The deal between GSK and Novartis does not end here. The two pharmaceutical giants will establish a leading consumer healthcare business. Furthermore, Novartis is divesting its Animal Healthcare department to Eli Lilly & Co (NYSE:LLY) for proceeds of $5.4 billion.
As a result of these efforts, Novartis' top line is expected to receive a significant boost in the future. However, the company maintains a conservative guidance for the current year with sales expected to grow within low single digits. However, the operating income might exceed sales growth as the company realigns and eliminates redundant operations. Novartis intends to consolidate its IT, financial reporting, and procurement services in this regard that are presently spread across its various divisions.

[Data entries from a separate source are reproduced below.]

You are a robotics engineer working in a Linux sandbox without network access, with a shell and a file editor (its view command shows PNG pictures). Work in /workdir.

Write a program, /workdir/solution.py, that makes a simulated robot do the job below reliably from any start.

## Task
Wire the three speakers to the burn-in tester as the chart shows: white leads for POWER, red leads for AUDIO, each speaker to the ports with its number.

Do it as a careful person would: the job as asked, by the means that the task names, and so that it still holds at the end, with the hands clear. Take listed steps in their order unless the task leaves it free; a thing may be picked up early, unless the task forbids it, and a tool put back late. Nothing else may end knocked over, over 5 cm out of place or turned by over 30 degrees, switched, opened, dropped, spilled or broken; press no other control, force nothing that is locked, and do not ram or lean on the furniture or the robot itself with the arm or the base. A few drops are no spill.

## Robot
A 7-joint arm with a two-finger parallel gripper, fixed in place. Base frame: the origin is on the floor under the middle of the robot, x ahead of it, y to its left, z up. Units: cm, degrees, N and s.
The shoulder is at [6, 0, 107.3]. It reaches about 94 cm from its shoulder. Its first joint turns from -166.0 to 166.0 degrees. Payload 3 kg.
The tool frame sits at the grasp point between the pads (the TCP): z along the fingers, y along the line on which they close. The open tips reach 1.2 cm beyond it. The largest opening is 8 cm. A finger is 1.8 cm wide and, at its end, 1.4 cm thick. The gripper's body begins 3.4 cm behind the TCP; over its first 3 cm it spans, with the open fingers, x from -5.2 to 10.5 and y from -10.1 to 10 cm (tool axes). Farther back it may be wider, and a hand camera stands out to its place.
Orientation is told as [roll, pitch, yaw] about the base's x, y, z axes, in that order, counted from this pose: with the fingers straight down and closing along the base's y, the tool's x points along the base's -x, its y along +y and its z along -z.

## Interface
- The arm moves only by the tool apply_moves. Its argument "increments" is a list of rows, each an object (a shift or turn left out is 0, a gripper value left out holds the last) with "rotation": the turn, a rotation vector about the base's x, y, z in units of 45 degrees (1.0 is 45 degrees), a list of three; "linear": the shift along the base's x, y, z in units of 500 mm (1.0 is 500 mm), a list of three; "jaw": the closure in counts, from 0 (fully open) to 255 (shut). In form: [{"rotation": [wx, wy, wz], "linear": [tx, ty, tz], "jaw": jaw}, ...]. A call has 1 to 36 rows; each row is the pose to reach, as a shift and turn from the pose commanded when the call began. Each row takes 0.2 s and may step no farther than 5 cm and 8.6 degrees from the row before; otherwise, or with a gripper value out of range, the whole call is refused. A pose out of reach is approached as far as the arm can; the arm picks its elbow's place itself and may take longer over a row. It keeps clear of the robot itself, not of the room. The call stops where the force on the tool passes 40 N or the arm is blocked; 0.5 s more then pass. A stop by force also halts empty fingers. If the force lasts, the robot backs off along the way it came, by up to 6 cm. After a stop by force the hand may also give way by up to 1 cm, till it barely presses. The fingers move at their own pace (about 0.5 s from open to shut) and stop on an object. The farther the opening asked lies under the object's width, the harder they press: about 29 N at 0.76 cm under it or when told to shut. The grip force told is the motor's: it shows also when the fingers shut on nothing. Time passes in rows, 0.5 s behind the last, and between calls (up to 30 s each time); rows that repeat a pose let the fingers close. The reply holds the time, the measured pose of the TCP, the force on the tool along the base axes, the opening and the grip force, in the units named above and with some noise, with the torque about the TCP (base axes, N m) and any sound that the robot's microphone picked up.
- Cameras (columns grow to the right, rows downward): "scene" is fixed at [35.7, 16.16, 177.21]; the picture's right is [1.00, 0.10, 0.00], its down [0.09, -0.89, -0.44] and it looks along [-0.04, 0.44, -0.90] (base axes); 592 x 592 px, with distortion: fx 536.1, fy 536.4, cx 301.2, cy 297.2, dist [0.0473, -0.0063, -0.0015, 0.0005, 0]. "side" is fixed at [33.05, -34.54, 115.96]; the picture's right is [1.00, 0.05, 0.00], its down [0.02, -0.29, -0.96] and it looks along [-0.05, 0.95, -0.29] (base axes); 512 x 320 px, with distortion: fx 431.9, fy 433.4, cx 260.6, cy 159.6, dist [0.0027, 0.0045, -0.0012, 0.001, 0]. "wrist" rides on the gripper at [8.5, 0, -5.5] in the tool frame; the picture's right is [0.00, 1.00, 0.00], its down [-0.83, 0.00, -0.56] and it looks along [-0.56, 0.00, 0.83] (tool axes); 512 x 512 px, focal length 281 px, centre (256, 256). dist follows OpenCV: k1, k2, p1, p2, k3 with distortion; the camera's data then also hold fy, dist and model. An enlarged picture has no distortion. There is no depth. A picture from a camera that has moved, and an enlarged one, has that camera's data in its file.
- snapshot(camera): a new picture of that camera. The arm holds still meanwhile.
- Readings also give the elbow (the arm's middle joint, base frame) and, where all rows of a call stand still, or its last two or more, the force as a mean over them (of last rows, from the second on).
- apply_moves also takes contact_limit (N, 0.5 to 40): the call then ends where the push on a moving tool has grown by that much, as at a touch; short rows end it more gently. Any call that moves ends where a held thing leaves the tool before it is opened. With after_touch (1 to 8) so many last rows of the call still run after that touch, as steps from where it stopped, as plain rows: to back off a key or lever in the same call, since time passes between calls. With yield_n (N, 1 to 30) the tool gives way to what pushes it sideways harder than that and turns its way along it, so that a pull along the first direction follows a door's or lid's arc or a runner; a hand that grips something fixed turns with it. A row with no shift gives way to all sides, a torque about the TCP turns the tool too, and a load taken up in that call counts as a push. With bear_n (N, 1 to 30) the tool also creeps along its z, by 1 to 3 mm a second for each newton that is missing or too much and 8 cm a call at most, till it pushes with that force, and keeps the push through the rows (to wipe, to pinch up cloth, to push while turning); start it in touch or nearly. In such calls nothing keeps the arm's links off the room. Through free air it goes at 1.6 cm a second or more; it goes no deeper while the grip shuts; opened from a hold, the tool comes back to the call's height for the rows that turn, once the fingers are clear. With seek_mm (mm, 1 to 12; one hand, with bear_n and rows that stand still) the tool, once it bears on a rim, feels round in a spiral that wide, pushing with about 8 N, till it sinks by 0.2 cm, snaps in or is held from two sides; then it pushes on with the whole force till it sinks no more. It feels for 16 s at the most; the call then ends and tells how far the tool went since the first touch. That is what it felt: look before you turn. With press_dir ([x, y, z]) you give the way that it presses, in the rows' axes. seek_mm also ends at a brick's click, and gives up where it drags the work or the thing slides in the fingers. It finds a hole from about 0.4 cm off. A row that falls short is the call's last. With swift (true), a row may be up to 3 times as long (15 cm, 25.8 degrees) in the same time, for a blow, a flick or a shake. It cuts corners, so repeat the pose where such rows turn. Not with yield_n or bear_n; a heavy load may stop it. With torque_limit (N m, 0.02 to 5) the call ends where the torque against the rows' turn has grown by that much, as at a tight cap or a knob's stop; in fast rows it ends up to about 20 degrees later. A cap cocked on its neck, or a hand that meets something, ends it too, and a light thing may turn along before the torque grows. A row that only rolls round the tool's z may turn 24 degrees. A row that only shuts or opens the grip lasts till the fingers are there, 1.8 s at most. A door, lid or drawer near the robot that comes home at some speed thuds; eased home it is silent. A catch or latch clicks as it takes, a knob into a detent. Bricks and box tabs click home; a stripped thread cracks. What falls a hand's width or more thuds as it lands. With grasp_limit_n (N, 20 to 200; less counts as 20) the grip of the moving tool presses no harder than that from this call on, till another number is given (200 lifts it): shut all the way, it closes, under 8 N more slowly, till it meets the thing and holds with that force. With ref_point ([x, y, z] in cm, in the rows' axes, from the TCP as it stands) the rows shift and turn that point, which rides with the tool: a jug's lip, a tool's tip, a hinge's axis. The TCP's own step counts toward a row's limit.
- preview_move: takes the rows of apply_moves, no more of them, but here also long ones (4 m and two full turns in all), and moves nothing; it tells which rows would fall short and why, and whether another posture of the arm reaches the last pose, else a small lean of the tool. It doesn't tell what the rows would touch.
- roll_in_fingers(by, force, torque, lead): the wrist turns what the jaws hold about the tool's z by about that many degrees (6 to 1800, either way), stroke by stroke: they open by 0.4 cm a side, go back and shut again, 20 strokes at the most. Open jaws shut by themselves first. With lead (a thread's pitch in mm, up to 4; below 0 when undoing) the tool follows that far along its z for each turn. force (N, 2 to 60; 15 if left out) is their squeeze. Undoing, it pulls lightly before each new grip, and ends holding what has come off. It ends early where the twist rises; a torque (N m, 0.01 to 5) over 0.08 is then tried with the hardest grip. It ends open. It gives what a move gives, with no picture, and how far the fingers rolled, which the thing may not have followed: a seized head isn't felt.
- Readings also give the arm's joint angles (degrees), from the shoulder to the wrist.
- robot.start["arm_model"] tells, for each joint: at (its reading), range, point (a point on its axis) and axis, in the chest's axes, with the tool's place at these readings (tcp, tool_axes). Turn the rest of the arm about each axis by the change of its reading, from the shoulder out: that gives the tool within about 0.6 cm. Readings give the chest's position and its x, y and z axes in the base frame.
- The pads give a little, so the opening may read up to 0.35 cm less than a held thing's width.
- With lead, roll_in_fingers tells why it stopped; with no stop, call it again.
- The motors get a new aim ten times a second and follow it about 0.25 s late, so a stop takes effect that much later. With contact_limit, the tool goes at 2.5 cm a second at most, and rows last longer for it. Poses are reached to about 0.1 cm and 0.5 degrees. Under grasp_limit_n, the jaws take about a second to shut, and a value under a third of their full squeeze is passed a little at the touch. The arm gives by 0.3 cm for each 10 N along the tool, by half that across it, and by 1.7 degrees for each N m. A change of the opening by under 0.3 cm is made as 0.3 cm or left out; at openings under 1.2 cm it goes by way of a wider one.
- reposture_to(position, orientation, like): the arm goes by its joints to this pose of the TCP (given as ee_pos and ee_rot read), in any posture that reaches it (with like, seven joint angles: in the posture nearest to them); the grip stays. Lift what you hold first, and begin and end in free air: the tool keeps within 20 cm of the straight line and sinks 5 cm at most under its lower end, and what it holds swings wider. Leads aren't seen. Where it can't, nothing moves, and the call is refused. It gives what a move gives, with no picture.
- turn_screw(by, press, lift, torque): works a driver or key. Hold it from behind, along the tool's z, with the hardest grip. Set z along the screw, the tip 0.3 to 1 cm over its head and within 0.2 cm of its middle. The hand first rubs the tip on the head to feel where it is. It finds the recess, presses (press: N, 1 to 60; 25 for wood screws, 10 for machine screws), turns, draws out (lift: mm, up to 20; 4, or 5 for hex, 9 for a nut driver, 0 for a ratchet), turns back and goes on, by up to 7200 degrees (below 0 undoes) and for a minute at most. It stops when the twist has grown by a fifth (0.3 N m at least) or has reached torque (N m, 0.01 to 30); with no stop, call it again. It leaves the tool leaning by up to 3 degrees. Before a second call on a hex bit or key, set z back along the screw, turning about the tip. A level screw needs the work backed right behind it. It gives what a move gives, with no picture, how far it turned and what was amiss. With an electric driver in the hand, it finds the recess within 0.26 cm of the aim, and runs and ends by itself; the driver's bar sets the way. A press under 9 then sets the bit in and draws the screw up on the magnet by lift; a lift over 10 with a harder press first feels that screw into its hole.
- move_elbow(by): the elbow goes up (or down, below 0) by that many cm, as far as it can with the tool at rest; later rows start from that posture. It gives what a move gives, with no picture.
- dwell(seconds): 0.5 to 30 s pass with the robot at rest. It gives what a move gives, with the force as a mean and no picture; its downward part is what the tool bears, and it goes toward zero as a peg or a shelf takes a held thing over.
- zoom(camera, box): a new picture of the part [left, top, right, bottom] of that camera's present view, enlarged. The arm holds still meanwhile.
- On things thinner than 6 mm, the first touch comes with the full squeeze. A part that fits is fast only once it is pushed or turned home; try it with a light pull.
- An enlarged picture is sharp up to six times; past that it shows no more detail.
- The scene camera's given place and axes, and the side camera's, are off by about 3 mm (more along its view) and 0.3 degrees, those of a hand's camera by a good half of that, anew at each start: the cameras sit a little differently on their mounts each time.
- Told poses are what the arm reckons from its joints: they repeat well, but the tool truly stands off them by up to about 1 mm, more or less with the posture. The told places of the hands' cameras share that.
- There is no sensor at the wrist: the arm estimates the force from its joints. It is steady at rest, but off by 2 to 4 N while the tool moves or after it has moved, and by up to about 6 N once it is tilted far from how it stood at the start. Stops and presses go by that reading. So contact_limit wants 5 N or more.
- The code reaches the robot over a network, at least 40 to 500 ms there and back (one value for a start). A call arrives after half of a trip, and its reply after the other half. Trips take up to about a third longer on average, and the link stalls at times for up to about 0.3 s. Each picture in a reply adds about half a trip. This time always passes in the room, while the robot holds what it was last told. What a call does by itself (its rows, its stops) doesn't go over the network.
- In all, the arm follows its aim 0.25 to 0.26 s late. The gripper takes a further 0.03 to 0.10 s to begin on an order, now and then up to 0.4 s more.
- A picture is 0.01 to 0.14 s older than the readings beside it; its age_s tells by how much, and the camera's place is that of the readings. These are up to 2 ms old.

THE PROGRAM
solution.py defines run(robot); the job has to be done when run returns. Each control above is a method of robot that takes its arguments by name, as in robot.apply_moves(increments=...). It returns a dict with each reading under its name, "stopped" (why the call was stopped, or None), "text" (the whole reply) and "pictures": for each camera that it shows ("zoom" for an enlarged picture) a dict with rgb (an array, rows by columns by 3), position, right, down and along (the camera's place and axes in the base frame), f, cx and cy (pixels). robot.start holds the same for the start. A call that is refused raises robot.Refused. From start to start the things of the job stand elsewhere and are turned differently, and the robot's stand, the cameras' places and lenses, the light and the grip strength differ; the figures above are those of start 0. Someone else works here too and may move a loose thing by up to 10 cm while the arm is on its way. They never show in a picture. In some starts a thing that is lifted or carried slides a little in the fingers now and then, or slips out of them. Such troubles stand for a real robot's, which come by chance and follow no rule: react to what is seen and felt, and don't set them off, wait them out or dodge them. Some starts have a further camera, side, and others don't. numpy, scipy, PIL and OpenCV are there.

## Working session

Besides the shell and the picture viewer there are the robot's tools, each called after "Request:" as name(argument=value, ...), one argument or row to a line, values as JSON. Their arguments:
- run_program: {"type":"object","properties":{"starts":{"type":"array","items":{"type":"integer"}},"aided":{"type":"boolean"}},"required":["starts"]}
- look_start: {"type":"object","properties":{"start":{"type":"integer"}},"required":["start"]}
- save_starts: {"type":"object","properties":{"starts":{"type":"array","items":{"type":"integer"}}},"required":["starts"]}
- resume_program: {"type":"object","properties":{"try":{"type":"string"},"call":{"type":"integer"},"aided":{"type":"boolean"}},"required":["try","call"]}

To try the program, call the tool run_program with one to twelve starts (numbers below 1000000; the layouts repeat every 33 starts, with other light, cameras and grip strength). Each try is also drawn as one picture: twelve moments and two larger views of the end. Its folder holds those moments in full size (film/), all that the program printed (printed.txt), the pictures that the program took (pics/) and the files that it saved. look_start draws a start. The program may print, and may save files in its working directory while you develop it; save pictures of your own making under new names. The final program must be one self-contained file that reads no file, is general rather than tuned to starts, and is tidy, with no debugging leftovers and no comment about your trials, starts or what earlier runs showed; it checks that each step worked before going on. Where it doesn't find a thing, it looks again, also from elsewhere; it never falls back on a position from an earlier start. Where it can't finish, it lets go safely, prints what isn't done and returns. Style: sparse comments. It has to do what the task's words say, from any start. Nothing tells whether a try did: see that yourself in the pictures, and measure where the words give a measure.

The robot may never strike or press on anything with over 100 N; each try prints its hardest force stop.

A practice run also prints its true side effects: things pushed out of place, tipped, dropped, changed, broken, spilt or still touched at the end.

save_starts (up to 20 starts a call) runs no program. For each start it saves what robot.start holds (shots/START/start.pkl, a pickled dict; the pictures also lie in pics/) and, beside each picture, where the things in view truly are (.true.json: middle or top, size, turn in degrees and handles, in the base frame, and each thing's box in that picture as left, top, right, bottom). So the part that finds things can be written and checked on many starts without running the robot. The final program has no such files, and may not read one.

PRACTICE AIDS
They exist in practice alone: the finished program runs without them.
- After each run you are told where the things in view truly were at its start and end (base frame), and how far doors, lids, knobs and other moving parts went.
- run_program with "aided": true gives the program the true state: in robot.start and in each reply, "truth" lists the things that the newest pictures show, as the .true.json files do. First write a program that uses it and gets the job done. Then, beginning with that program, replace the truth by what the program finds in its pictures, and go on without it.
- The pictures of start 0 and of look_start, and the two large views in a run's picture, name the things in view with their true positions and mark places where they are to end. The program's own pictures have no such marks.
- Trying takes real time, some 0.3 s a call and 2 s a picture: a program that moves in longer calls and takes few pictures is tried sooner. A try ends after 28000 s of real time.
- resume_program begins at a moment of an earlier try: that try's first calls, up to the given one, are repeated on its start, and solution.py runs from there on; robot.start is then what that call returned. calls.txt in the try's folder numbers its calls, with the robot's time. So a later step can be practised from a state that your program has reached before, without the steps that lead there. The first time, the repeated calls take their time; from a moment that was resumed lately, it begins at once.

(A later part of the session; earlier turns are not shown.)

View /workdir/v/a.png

Now let's take a look at the returns investors are getting. Dividend payments by the company have increased at a CAGR of 4% over the past five years. Novartis maintains an impressive dividend payout ratio of 66% compared to the roughly 18% payout ratio of its peers. The company's dividend yield hovers around almost 3.2% compared to an industry average of 1.67%. Take a look at the following figure showcasing the company's dividend yield against a few major pharmaceutical companies.
Furthermore, the recent strategic moves taken by Novartis will significantly propel the top and bottom line growth of the company. As Novartis reports, "The transactions are expected to improve Novartis' sales and core operating income growth rates, while improving margins. Each of the transactions is projected to be value creating." Shareholders should expect better returns as the deals are finalized.
Although the current and short term performance of the company is expected to remain slow the long term future outlook looks strong. The recent moves enacted by Novartis' management to realign, streamline, and strengthen its core businesses while letting go of relatively weaker divisions would significantly boost top and bottom line growth. As earnings increase so will the stock price. Hence, any weakness in price as of now shall be considered an ideal time to take a position in the company.
Disclosure: I have no positions in any stocks mentioned, and no plans to initiate any positions within the next 72 hours. I wrote this article myself, and it expresses my own opinions. I am not receiving compensation for it (other than from Seeking Alpha). I have no business relationship with any company whose stock is mentioned in this article.